In Brief
The Wayside in Concord, Massachusetts is the one house three literary families called home. Nathaniel Hawthorne bought it with a ghost story attached — a former owner who swore he'd never die — and spent his last years failing to write the man down before his own death in 1864.
The Full Story
The Wayside, on Lexington Road in Concord, Massachusetts, is the one house where three American writers lived in turn. Its ghost isn't a face at a window. It's a story Nathaniel Hawthorne inherited with the deed, and never managed to put down.

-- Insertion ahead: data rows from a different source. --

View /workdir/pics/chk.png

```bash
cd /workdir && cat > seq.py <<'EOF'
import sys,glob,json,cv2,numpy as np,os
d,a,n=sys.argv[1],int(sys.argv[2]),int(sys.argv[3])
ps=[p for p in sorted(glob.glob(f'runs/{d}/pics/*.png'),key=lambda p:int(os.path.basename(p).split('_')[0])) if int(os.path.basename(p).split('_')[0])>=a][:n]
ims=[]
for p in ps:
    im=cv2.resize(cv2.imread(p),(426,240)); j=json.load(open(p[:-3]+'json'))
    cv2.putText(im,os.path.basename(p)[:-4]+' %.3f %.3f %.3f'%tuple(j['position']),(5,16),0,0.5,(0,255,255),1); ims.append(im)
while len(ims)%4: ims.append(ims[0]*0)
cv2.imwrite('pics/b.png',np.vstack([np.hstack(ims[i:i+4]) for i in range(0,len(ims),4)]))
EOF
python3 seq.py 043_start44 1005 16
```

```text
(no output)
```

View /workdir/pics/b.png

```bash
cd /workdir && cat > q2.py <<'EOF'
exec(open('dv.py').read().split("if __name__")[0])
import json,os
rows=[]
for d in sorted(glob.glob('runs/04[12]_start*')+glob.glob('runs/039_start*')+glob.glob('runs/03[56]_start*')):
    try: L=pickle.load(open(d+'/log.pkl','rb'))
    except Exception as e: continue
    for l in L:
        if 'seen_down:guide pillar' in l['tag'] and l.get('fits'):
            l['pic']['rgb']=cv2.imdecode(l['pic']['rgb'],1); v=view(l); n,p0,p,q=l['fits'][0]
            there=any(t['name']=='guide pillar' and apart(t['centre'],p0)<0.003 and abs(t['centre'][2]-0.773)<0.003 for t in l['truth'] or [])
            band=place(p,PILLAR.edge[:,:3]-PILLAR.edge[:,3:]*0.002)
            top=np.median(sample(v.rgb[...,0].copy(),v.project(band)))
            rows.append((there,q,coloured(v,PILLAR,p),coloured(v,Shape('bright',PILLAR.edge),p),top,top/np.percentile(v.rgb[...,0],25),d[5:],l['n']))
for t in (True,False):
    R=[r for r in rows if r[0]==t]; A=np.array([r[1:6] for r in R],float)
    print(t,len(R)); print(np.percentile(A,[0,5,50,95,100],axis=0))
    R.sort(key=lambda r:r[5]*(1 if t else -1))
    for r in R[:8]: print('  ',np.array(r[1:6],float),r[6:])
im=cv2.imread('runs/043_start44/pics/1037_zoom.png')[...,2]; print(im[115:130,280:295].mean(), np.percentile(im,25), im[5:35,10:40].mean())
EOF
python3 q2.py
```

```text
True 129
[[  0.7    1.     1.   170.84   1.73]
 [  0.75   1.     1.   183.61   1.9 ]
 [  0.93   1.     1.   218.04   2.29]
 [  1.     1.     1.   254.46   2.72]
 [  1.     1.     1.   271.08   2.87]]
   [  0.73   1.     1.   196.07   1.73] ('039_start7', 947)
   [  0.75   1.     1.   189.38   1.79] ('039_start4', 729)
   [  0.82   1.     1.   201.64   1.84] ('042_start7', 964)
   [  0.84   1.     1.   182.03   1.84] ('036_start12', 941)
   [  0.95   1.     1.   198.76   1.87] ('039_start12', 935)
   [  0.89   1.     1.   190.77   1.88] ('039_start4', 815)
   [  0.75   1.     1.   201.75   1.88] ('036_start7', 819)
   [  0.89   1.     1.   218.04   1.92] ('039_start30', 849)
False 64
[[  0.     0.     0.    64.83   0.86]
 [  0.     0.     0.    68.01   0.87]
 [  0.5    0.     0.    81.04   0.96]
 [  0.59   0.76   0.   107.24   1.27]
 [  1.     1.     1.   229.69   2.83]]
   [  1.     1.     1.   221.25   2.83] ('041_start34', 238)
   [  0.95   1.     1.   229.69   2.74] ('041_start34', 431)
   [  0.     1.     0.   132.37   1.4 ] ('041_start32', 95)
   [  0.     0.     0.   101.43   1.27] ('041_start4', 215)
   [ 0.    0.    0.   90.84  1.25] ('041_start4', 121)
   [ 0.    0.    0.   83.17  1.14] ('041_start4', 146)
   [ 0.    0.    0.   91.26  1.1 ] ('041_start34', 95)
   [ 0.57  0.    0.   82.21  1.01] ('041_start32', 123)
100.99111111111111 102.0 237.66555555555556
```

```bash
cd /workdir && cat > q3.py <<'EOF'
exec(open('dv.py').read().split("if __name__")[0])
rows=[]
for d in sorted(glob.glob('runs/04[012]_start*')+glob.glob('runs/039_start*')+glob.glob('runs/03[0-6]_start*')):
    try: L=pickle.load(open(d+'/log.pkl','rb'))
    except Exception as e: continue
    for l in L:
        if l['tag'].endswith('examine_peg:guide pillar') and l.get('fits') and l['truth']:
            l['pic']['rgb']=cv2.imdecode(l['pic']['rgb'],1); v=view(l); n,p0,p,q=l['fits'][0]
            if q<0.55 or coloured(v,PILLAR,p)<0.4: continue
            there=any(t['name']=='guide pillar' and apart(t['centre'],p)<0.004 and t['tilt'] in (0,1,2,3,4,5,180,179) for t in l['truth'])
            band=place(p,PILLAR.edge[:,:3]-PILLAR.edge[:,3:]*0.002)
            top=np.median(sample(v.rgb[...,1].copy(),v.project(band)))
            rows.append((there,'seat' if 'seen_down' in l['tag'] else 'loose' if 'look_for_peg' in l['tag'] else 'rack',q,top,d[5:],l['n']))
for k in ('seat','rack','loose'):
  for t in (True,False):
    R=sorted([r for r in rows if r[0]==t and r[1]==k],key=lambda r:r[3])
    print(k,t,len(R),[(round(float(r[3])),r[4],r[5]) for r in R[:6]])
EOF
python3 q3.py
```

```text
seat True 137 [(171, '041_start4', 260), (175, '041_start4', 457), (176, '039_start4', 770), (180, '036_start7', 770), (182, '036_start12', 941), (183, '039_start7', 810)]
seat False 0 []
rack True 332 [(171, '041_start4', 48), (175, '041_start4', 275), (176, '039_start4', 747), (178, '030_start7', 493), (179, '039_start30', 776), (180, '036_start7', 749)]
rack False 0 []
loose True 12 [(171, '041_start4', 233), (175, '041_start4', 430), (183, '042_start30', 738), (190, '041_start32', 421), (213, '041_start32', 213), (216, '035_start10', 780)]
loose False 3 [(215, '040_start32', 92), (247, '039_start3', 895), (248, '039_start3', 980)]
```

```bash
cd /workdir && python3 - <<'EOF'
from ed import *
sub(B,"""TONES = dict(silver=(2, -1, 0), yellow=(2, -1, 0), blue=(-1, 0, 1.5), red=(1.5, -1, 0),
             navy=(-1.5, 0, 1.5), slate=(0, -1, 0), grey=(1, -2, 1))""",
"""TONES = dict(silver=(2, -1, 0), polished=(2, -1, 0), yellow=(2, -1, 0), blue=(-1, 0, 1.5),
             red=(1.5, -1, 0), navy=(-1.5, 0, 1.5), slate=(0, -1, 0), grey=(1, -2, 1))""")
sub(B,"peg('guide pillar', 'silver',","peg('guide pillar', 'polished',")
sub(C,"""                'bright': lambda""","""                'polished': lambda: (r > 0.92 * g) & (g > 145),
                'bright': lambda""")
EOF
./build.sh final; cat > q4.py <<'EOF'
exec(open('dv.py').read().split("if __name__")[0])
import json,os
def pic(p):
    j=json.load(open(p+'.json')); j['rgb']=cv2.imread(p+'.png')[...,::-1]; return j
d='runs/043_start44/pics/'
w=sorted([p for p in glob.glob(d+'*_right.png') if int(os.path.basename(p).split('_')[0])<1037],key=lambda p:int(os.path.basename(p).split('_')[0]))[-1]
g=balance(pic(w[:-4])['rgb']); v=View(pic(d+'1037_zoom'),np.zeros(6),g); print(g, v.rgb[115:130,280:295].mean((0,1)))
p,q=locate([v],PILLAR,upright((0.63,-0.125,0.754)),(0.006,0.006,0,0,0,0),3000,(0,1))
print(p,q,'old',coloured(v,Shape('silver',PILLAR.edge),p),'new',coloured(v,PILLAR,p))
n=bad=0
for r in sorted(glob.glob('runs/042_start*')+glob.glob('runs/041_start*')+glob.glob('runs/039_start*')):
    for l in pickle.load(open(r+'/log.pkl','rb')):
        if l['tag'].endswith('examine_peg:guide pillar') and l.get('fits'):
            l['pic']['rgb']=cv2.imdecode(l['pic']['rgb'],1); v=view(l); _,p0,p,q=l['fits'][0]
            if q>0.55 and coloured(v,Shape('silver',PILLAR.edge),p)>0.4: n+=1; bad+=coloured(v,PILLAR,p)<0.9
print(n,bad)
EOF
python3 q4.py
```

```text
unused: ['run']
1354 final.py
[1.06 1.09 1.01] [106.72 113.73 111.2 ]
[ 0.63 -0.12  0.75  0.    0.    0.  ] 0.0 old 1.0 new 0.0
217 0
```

When Hawthorne bought the place in 1852, Henry David Thoreau told him a piece of its history. A man had lived there a generation or two back who believed he would never die, and his spirit was rumored to haunt it. Hawthorne wrote it in a letter that year, plainly: "I know nothing of the history of the house, except Thoreau's telling me that it was inhabited a generation or two ago by a man who believed he should never die." Nobody could name the man. Nobody could date him. The legend survived only because Thoreau passed it on and Hawthorne wrote it down.
He couldn't let it go. His son Julian later wrote that the deathless man was one of the themes his father returned to again and again in those years. In 1860, back from Europe, Hawthorne built a three-story tower onto the rear of the house and worked at the top of it, in a room he called his sky parlor. There he tried to turn the deathless man into a novel, "Septimius Felton; or, The Elixir of Life," a romance of immortality he set at The Wayside itself. He died on May 19, 1864, with it unfinished, the manuscript left in the tower study where he'd been writing it.
So the man who built a story around someone who refused to die left it half-written, in the room he built to write it, in the house where the legend started. And it was never even his story. He'd heard it secondhand, from a neighbor, about a stranger no one could name, and spent his last years trying to give it an ending he didn't reach.
A second story grew up around that tower. People said Hawthorne sat on a trap-door, the only way up, and weighted it with his chair so nobody could reach him. His own editor knocked it flat in print: "It is wholly unfounded. There never was any trap-door." A reclusive writer in a tower invites a legend; this one just isn't true.
The house wore three names before it was done. The Alcotts called it Hillside, and a teenage Louisa May Alcott wrote her first book under its roof. Hawthorne renamed it The Wayside. Margaret Sidney of the Five Little Peppers books kept it for decades after. It's a National Historic Landmark now, open for tours, and the figure people go looking for never appears. What stayed is the story its most famous resident chased to the end and never caught.